Sie wollten angeblich nur feiern an diesem Samstagabend vor eineinhalb Wochen. 43 Menschen waren in die Kleingartenanlage in Neuruppin (Ostprignitz-Ruppin) gekommen. Doch Beamte des Staatsschutzes entdeckten unter ihnen mindestens zehn bekannte Rechtsextremisten. Bereits im November hatte die Polizei ein ähnliches Treffen in dem Garten beendet. Wegen des Verdachts auf verbotene Musik und verfassungsfeindliche Symbole forderten die Beamten auch nun wieder weitere Einsatzkräfte an. Mit einem Großaufgebot wurde das Treffen aufgelöst. Tags darauf aber meldeten sogenannte „Nationale Laubenpieper“ als Reaktion auf den Einsatz für den 14. April einen Protestaufmarsch durch Neuruppin gegen das Vorgehen der Sicherheitsbehörden gegen „nationale Jugendliche“ an.
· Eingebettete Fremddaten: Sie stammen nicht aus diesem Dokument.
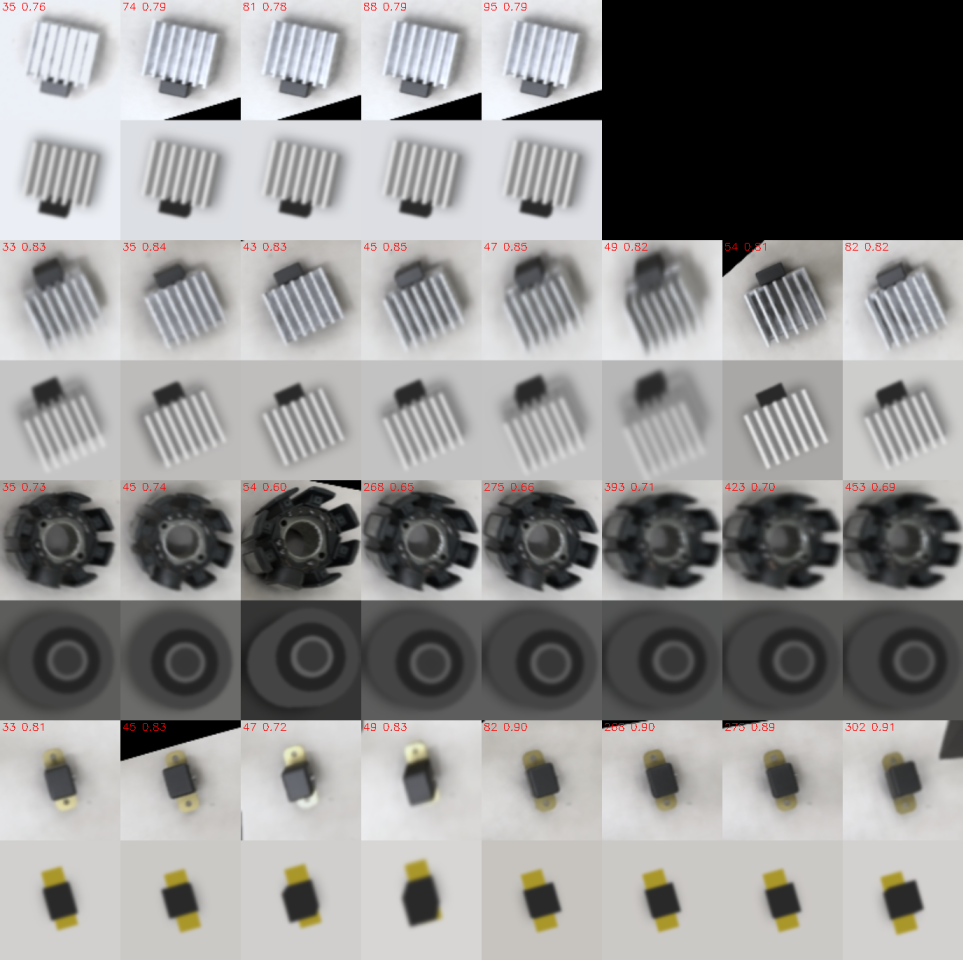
Für Brandenburgs Polizei sind die fünf Neonazi-Aufmärsche eine Belastungsprobe. Polizeipräsident Arne Feuring sprach von einer erheblichen Belastung für die Sicherheitsbehörden. Am kommenden Samstag wollen Kameradschaften und NPD für einen deutschen EU-Austritt demonstrieren. „Grenzen dicht“, lautet das Motto des Aufmarsches unmittelbar an der Grenze zu Polen. Die „Frontstadt“ Frankfurt (Oder) müsse vor „schädlichen Elementen“ geschützt werden, heißt es in dem Aufruf. Als Redner ist NPD-Vizechef Udo Pastörs angekündigt. Bereits am Wochenende darauf ist ein Aufmarsch in Brandenburg/Havel geplant. Am 14. April folgt die neu angemeldete Demonstration in Neuruppin. Für den 1. Mai ist ein Aufmarsch der Freien Kräfte in Wittstock angemeldet, in Cottbus am 12. Mai.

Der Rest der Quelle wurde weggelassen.